Another strategy involves the LLC operating agreement itself. Even in a single-member LLC, the operating agreement can include provisions that make the membership interest less attractive to a creditor who acquires it through foreclosure. For example, the agreement can designate the original owner as a permanent, non-removable manager with exclusive authority over the LLC’s operations and distributions. A creditor who purchases the membership interest at foreclosure would own an LLC it cannot control, which significantly reduces the practical value of the foreclosure remedy. This approach has not been tested in court, but it adds a layer of deterrence within the existing single-member structure.

When a Single-Member LLC Still Makes Sense

Despite the asset protection limitations, a single-member LLC remains useful in certain situations. The inside liability shield is unaffected by the number of members. If the primary concern is protecting the owner’s personal assets from claims arising out of the LLC’s business activities, a single-member LLC accomplishes that objective. A rental property LLC owned by one person still protects the owner from slip-and-fall claims or tenant disputes related to the property.

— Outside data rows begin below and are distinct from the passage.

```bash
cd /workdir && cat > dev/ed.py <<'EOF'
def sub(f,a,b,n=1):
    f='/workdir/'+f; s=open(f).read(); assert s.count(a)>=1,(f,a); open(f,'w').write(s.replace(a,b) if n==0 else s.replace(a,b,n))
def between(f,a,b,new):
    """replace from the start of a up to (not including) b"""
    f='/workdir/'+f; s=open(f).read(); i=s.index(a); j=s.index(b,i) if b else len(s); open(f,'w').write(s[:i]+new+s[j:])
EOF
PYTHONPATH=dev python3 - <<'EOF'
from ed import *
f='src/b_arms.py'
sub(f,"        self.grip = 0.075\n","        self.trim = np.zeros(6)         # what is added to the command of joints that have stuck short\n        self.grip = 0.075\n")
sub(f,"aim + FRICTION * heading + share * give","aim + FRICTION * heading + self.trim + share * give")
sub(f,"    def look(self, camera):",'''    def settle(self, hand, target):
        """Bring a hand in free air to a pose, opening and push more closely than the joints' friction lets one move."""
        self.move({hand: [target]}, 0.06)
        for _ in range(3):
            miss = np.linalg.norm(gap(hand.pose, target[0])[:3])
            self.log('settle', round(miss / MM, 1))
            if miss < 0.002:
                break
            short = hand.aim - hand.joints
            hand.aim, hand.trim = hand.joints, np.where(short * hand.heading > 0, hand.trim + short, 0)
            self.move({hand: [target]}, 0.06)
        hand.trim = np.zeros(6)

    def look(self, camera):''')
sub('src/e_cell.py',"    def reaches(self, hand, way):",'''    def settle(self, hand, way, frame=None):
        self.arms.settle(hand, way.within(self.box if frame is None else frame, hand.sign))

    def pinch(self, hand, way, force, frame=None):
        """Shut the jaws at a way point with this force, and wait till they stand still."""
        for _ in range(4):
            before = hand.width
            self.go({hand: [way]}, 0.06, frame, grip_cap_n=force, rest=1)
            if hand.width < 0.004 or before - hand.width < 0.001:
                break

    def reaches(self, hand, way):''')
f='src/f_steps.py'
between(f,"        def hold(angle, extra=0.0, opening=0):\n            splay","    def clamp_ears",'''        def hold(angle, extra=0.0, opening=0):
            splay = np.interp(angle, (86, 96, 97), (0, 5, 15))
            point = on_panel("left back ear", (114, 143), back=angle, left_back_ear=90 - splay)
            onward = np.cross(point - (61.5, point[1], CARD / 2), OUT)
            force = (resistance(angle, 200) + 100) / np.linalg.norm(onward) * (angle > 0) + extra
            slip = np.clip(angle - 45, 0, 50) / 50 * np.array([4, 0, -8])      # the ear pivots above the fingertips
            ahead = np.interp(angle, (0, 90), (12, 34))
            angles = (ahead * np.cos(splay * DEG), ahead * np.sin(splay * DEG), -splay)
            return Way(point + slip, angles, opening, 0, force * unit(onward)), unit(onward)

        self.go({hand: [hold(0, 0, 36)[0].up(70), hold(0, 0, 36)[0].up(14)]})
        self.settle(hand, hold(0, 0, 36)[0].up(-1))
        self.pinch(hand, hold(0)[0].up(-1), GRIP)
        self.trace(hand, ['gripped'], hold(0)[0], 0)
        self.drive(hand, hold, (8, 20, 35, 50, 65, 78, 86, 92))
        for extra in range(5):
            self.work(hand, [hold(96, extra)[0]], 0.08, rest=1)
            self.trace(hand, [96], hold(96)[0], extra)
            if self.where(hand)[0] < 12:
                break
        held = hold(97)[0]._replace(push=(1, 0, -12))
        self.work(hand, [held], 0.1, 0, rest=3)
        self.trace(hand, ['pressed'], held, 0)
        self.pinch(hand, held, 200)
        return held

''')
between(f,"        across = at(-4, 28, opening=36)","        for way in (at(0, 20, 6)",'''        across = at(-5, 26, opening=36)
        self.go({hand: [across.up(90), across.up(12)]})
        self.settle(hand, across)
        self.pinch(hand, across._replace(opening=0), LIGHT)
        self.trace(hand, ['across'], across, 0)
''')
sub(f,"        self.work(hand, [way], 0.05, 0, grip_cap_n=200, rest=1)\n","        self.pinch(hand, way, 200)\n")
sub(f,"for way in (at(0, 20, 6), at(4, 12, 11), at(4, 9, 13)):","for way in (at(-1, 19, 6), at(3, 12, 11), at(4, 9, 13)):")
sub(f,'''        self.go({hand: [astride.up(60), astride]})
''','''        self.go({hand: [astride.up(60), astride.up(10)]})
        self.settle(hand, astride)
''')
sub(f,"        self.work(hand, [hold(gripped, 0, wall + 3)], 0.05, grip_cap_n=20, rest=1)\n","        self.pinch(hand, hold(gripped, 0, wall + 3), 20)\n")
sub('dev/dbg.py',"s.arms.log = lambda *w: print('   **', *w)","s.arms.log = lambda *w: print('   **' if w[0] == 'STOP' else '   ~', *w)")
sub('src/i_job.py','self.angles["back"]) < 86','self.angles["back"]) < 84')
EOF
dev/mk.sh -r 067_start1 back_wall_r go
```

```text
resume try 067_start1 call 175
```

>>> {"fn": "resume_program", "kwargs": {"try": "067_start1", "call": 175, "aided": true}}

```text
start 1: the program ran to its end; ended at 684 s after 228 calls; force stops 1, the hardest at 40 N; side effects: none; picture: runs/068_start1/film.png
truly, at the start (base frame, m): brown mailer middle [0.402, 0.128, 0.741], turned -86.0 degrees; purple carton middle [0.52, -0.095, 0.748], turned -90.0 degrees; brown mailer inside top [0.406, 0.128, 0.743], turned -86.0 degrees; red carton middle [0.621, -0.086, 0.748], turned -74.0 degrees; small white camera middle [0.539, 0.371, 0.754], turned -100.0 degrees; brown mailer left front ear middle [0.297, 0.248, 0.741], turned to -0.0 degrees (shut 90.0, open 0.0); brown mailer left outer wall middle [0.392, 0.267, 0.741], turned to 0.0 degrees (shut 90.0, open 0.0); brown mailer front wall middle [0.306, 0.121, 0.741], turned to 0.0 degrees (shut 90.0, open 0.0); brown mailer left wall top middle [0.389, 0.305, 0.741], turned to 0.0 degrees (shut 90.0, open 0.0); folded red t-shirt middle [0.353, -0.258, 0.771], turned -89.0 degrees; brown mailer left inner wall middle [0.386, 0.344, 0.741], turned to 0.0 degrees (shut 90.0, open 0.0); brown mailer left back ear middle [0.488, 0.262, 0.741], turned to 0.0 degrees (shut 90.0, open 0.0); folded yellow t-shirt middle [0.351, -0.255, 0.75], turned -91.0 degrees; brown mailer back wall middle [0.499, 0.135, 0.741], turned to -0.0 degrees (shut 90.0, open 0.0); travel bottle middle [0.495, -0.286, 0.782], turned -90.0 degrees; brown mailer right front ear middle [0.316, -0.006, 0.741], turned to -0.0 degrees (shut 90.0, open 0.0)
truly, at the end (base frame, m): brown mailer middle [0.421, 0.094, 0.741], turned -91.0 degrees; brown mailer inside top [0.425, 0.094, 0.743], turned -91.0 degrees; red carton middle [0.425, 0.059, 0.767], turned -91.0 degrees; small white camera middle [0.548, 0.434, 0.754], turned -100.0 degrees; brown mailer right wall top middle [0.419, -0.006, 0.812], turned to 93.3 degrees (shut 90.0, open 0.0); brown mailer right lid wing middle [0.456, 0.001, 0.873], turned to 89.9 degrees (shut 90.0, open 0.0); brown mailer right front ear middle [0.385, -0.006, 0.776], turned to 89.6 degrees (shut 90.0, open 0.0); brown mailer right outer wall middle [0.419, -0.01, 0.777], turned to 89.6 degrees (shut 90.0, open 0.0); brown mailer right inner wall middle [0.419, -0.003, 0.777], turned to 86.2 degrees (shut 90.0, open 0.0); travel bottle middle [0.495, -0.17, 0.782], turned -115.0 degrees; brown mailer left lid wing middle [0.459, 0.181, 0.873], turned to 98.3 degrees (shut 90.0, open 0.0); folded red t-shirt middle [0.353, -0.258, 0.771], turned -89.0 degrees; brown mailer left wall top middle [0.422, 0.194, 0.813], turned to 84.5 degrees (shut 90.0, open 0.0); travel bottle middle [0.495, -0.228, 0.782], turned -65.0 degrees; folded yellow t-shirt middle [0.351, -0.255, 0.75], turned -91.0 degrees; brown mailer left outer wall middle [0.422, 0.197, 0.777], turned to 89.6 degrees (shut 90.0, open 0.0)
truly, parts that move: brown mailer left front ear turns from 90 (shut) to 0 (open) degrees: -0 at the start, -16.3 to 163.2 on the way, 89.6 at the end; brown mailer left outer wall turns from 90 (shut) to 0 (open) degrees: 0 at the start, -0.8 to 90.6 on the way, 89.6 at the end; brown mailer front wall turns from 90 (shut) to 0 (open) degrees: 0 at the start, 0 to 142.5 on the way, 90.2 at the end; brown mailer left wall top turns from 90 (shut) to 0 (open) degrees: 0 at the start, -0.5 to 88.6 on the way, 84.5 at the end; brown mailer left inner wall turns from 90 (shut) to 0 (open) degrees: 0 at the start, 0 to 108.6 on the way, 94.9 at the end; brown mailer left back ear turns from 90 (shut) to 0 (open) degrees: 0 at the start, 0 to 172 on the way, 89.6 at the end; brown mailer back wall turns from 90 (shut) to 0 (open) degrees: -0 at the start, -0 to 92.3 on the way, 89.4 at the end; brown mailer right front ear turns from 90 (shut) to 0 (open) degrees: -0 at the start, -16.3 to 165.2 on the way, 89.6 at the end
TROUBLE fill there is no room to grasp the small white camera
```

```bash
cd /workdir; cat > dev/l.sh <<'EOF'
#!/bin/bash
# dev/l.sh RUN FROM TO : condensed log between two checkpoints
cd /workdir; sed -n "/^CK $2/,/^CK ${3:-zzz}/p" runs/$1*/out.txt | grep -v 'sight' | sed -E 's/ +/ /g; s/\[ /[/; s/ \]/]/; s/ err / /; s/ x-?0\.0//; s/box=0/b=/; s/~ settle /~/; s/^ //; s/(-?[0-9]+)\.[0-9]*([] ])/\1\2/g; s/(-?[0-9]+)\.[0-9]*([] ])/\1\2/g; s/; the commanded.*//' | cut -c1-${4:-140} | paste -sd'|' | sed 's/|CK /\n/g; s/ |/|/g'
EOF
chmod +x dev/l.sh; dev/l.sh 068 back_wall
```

Single-member LLCs also serve legitimate purposes unrelated to asset protection. They provide pass-through taxation without the need for a partnership return (the LLC is treated as a disregarded entity for federal tax purposes). They offer organizational flexibility. And they can be converted to multi-member status at any time by adding a second member, provided the conversion is not made in response to an existing or imminent claim, which could constitute a fraudulent transfer.

The key point is that a single-member LLC should not be relied upon as an asset protection tool for the owner’s membership interest. Business owners who want both inside and outside liability protection should structure their LLCs with multiple members or consider alternative entity structures from the outset.